In prima battuta il concetto di democrazia e forma di governo almeno cosi come lo intendiamo anche noi italiani e la presenza delle donne nella vita governativa di una nazione. Non entro nel merito, mi limito a constatare una realtà. La nazione che si sta comprando letteralmente quella parte del mondo attualmente in vendita e che sta meticolosamente pianificando la sua trasformazione socioeconomica imponendosi su tutto e su tutti (ricordiamo che entro il 2025 supereranno gli USA) lo sta facendo con un modello di governance politica che si basa su una scadenza a lungo termine (anche 25 anni), una assenza di concertazione tra le varie parti sociali ed una insignificante (eufemismo) partecipazione femminile alla definizione ed implementazione di tali scelte. Mao Tse Tung, il Grande Timoniere, era solito dire che le donne portano sulle loro spalle una metà del cielo, e pertanto quello che trovano sulla terra, alla pari degli uomini che sostengono l’altra metà, se la devono conquistare. Manifestare questo pensiero apertamente durante uno degli scioperi organizzati dai movimenti femministi andati in scena l’8 Marzo di quest’anno sulle più grandi capitali europei potrebbe condurre a morte certa. Tuttavia in Asia il ruolo dell’individuo e della donna in rapporto alla società è notevolmente diverso rispetto ai paesi occidentali: possono scioccare le statistiche cinesi che evidenziano come per la maggior parte delle donne cinesi il ruolo ed ubicazione che ritengono di avere sia esclusivamente all’interno del nucleo familiare (oltre il 60% sostiene questa view). La percentuale sta scendendo ovviamente a seguito dell’influsso occidentale, tuttavia siamo molto distanti ancora dai modelli europei.

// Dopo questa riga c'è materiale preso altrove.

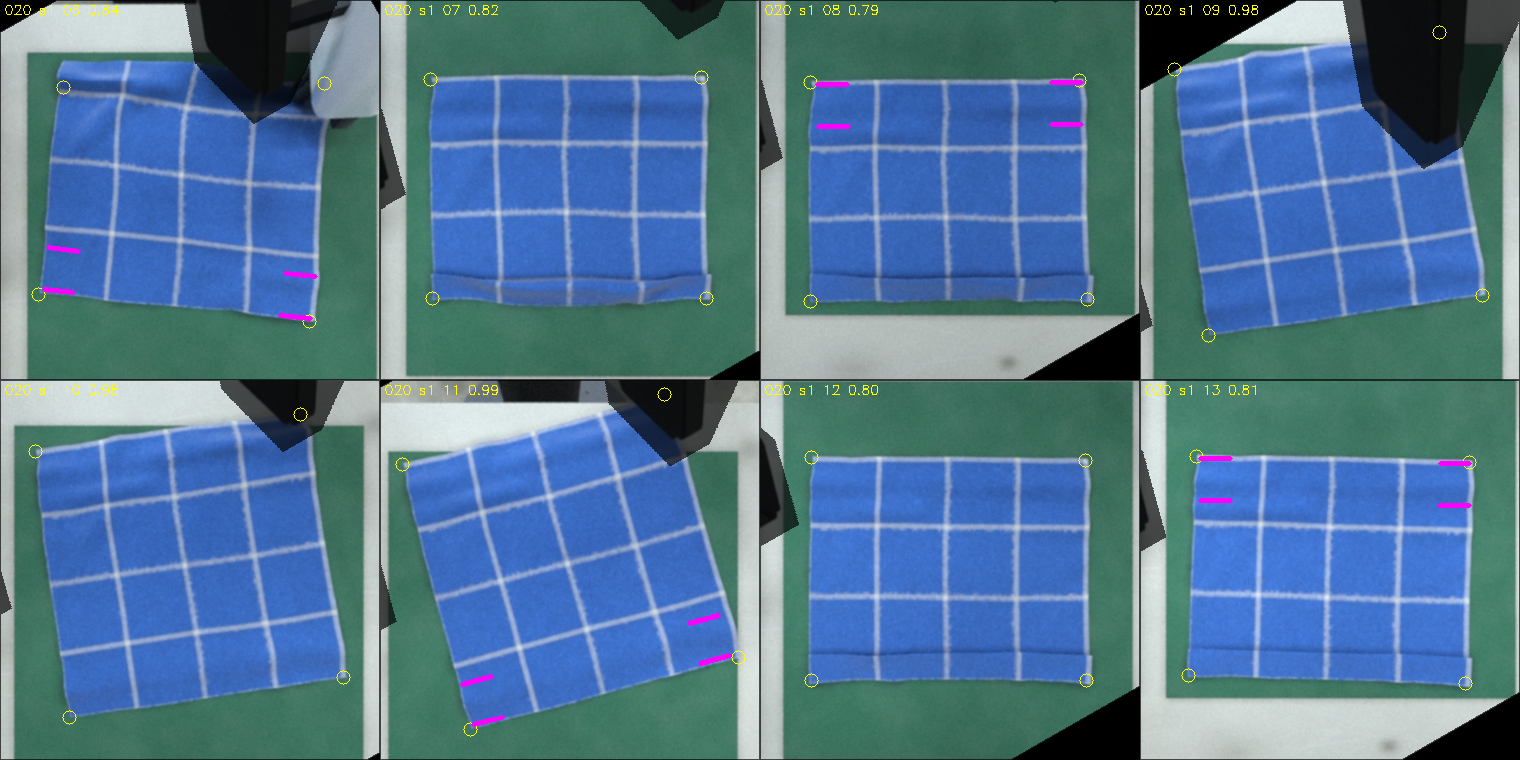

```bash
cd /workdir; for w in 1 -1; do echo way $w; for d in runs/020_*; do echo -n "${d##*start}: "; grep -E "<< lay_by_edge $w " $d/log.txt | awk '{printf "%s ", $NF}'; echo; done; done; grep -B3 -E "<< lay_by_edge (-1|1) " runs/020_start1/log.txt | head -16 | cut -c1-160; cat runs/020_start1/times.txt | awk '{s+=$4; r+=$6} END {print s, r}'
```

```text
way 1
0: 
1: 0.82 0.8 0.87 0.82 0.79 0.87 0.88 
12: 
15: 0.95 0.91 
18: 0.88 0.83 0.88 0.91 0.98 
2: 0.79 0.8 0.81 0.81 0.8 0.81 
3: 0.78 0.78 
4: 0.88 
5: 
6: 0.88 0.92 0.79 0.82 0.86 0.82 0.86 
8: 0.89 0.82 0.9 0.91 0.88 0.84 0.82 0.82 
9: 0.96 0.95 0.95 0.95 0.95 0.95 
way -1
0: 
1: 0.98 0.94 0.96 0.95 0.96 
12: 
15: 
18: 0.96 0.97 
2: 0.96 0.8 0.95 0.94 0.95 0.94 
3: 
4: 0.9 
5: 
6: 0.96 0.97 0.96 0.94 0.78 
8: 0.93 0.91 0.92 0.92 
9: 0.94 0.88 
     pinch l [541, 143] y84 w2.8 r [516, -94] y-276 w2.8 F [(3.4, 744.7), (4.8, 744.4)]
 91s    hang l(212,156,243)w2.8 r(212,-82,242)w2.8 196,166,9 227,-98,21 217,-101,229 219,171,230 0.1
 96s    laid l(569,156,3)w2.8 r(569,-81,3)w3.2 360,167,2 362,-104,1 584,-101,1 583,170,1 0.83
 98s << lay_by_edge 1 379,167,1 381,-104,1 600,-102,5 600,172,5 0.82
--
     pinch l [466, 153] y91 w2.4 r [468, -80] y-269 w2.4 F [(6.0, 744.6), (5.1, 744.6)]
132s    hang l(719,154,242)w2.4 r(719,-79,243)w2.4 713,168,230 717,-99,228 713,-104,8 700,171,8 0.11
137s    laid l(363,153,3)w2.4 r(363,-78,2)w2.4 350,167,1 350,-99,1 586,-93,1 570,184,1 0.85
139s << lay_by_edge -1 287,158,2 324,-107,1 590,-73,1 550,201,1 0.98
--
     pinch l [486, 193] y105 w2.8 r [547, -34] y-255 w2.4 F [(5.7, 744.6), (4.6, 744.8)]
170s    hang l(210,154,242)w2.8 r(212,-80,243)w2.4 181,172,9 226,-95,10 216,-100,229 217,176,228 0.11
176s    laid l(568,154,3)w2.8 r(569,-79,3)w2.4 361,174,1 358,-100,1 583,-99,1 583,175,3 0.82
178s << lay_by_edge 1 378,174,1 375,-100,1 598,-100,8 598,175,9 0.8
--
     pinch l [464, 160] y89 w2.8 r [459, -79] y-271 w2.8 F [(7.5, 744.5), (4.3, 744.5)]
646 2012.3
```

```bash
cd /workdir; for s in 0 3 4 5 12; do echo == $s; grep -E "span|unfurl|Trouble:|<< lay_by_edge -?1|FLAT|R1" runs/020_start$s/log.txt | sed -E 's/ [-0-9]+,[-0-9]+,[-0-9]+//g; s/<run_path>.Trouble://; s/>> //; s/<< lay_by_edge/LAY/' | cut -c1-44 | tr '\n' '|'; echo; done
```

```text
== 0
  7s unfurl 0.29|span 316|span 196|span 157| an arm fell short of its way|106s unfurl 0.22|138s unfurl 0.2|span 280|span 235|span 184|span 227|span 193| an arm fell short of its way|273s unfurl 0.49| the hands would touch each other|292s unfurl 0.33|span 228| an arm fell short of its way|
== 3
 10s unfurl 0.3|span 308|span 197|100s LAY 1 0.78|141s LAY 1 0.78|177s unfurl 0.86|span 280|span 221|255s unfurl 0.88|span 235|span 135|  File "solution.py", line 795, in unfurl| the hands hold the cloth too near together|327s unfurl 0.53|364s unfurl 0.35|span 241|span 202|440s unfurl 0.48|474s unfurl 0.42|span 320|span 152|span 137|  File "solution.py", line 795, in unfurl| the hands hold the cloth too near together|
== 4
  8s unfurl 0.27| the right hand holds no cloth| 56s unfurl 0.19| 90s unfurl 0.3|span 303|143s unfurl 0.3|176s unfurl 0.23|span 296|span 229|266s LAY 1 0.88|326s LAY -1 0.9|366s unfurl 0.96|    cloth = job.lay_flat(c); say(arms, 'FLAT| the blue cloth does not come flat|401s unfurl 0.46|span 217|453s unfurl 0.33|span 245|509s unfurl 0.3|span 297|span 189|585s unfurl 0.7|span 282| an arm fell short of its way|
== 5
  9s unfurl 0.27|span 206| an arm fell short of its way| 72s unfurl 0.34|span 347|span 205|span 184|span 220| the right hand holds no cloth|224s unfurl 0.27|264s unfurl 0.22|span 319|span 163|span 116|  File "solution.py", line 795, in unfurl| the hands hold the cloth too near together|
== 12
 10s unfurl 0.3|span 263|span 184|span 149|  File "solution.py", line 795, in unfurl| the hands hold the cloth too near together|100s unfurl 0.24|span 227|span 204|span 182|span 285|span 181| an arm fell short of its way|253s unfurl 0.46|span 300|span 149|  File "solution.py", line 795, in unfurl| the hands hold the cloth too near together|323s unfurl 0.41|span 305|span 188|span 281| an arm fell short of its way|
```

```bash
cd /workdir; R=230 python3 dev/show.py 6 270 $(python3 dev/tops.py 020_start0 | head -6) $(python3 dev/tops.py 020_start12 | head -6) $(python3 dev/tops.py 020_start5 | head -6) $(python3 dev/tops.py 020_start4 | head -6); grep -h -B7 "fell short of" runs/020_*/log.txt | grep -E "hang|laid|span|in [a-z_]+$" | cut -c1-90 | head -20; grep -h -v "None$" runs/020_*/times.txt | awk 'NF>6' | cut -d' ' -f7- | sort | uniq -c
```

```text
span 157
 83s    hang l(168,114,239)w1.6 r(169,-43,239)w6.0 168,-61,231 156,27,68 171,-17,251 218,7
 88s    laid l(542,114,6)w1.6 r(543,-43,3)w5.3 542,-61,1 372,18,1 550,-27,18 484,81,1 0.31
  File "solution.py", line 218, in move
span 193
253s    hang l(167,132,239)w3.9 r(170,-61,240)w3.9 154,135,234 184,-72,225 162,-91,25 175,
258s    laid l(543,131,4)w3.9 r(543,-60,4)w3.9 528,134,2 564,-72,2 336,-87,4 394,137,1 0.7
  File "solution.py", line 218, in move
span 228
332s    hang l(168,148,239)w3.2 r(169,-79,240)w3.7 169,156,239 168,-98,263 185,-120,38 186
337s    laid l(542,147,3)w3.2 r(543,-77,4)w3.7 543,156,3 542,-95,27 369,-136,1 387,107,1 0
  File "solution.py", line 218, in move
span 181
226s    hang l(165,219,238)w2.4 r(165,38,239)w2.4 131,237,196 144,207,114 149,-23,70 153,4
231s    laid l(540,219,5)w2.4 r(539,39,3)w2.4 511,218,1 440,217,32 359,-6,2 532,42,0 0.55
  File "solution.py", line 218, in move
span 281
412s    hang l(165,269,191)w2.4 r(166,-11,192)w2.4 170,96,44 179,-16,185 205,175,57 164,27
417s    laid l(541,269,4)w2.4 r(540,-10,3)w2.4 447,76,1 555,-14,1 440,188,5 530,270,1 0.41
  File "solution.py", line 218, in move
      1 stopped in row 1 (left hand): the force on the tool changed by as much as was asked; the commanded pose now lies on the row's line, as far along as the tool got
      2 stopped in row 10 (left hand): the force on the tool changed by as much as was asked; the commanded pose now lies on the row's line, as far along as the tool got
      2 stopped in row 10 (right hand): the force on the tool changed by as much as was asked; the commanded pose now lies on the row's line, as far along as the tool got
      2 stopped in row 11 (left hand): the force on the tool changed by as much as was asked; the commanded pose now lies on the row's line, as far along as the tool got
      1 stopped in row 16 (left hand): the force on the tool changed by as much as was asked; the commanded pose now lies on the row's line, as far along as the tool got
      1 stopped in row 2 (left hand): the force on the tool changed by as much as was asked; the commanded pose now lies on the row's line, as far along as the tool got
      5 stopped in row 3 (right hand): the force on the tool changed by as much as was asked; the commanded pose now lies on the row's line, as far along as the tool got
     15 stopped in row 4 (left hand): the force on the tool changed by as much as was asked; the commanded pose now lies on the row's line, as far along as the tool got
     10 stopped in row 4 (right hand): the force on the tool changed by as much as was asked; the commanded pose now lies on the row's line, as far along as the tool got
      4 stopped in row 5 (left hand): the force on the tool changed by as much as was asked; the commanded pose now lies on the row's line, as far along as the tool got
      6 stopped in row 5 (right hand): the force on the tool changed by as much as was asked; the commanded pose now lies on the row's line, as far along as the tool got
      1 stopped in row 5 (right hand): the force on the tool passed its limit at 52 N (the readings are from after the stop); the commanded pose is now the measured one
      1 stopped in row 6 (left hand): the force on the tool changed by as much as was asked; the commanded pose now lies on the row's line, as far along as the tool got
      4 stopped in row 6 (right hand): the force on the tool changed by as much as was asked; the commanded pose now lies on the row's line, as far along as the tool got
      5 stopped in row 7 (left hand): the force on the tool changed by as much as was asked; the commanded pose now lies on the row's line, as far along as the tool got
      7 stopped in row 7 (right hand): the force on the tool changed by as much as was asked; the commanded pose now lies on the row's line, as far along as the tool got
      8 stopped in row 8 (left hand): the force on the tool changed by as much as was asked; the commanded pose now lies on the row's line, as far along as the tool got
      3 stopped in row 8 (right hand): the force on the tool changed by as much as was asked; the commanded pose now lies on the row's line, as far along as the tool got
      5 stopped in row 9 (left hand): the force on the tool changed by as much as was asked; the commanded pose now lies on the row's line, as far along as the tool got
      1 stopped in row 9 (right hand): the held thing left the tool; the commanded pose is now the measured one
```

Tornando a Xi Jinping, il nuovo mandato a tempo indeterminato lo trasforma nell’uomo più potente che la Cina abbia mai avuto e forse anche del mondo intero, scavalcando persino Vladimir Putin; deltronde la Cina di Mao non aveva il medesimo ruolo ed ingerenza sul resto del mondo di quella che ha ereditato e portato allo sviluppo il Presidente Xi. Proprio qui dobbiamo porre la nostra attenzione: la decisione di cambiare il modello di sviluppo economico cinese da grande fabbrica del mondo a basso valore aggiunto voluto da Hu Jintao (il presidente precedente) e la Cina di oggi concentrata a diventare il paese leader al mondo in ogni campo di sviluppo ed applicazione tecnologica rappresenta una manifestazione concreta della volontà di Xi Jinping. stesso. Non stupiamoci pertanto se tra meno di cinque anni il meglio dell’high tech sarà solo Made in China. Questo piano di riconversione e ridefinizione della mission strategica di una nazione non si può implementare con un mandato a breve termine (del tipo cinque anni) e tanto meno con una governance che necessita di larghe ed estenuanti intese trasversali su ogni piccolo passo. Solo con una guida autoritaria e dinamica (smart) per molto tempo, se occorre anche 25 anni, si riesce a conseguire un tale risultato che produce benessere in senso trasversale per un’intera popolazione. Pensate solo al cambio di stile di vita in Cina per oltre 700 milioni di persone che sono passate dalla povertà endemica alla capacità di far studiare i propri figli nelle migliori università del mondo. La Cina sta tornando a riprendersi la sua posizione sul podio mondiale, quella che ha avuto per oltre quattro millenni e per farlo non si affida alla democrazia.
Come riportato in un precedente post, lo stesso Aristotele allertava con preoccupazione sui rischi congeniti insisti nella democrazia, per quanto essa possa essere avvincente in termini puramente dialettici. Fermiamoci un momento noi italiani a fare una riflessione meditando sul nostro impasse ed attuale incognita politica. Dopo cinque anni di governi cosiddetti democratici che non hanno votato elettoralmente nessuno, ci ritroviamo con un scenario politico peggiore di quello del 2013. Troppa democrazia, troppa rappresentanza farlocca parlamentare producono una situazione di stallo in un momento storico in cui i grandi players planetari sembrano avviati a scontrarsi uno contro l’altro in tema di politiche commerciali. Pensiamoci bene: fatalità non riguarda solo gli italiani, hanno vissuto vicende similari: gli inglesi con Cameron, gli spagnoli con Rajoy, gli olandesi con Rutte, i greci con Tsipras e recentemente anche i tedeschi con la Merkel. Governare con troppe limitazioni nel rispetto della rappresentanza proporzionale con un mandato che se ti va bene si conclude entro cinque anni non ti porta da nessuna parte, sapendo con grande presunzione che la cosiddetta alternanza democratica permette a chi ti succede di rimescolare le carte annullando o cassando quanto fatto in precedenza, spesso solo per rivalsa politica. Gli stessi USA ora si trovano innanzi ad una possibile cambio di scenario che nel lungo termine rischia di portare alla morte proprio il dollaro americano con le recenti emanazioni del Governo Trump limitative al commercio globale. La Cina è entrata lentamente in disgrazia all’inizio del 1900 con la fine dell’ultima dinastia imperiale (Qing) a cui ha avuto seguito quasi mezzo secolo di decadente repubblica popolare che ha creato i presupposti per la fallimentare dittatura comunista di Mao incentrata sulla chiusura commerciale con il resto del mondo. Solo con una nuova visione economica di apertura ai capitali stranieri voluta da Deng Xiaoping, la Cina si riprende il ruolo di attore principale nell’economia mondiale grazie ad una nuova leadership autoritaria e di forte contrasto con il paradigma socioeconomico che sino ad allora aveva imperato.